Landscape - incorporating tangible physical space as well as intangible concepts, narratives, images, and experiences of place - is constructed by a number of creative industries. This book tests the hypothesis that place branding, a powerful marketing and management practice, increasingly blurs the distinction between the promotion of landscape and its production in design terms. Place branding involves the strategic and systematic composition of single-minded, experiential and market-friendly place identities which are consistently communicated across various media, including physical space. How does this implicate or transform notions of place, nature, landscape experience, and the qualitative value of landscape itself? How does this affect the role of landscape architecture?

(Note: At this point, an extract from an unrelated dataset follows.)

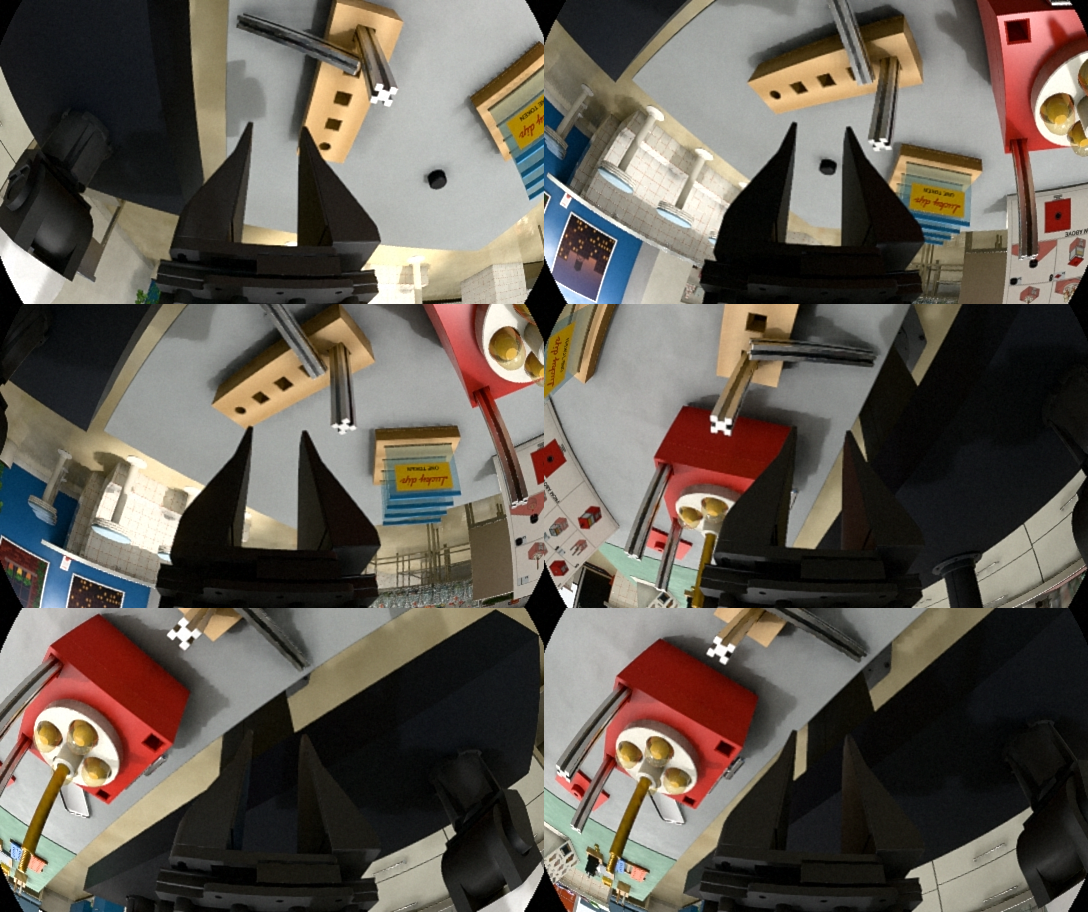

To answer these questions, place branding theory and practice is critically examined alongside an in depth case study of one specific landscape - the Blue Mountains (Australia). Projects undertaken between 1995 and 2015, including a branding strategy for the region, media campaigns, television, cinema, and several landscape architectural works in the public and private domain are comparatively analysed, focusing on the discourse, conventions and values informing their production, and the landscape narratives they convey.

Nicole Porter received her PhD (landscape) and MArch from the University of Melbourne, Australia. She has worked in academia, private practice and the public sector, merging diverse interests in urban design, landscape, architecture, art and environment. Nicole is currently a lecturer in architecture and landscape at the University of Nottingham, UK.